Esse não é o único trecho em que Heringer usa o comportamento da natureza para dar ritmo à narrativa. Quando fala das enchentes que, desde sua infância, atingiam o Queím, Camilo antecipa sutilmente sua breve e avassaladora história com Cosme:
Todo idílio termina em tempestade, e da tempestade à enchente são poucas horas. Todo mundo sabe como é ruim nosso sistema de esgoto, as galerias subterrâneas, entra prefeito, sai prefeito… A enchente logo vira dilúvio e o dilúvio, oceano.
Essa corrente que se expande e tudo absorve, porém, também reflui, constata o narrador. Se a face das águas mostra uma imagem lenta e calma, de luto, no fundo há o plâncton, a origem da vida. Esse ciclo inevitável de acontecimentos faz ressurgir a vida, “e o enlutado uma hora se anima”.
Mas não Camilo. Já próximo a velhice, o narrador segue preso ao luto. Por isso, o personagem de Renato, neto do assassino de Cosme, nos desperta a curiosidade.
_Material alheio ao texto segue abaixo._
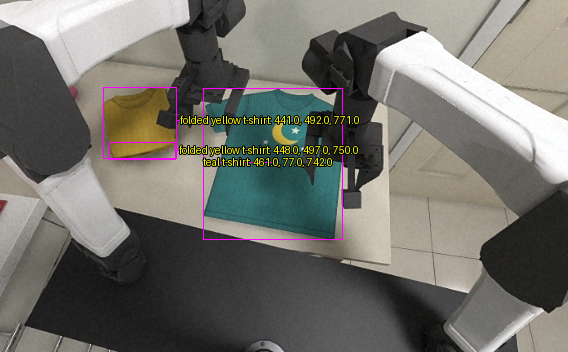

Camilo se afeiçoa ao menino, o recebe em casa para atividades tão vulgares como assistir TV a cabo e comer pão com mortadela, até que o menino praticamente passa a morar no apartamento.
Nessa relação, não há uma troca clara: tudo que o narrador parece querer poder fazer pelo menino – que é alvo dos mesmos preconceitos sofridos por Cosmim mais de 30 anos antes – é cuidar para que ele tenha um destino diferente do de seu primeiro amor. É a ternura, e não a paixão, que parece mover essa relação.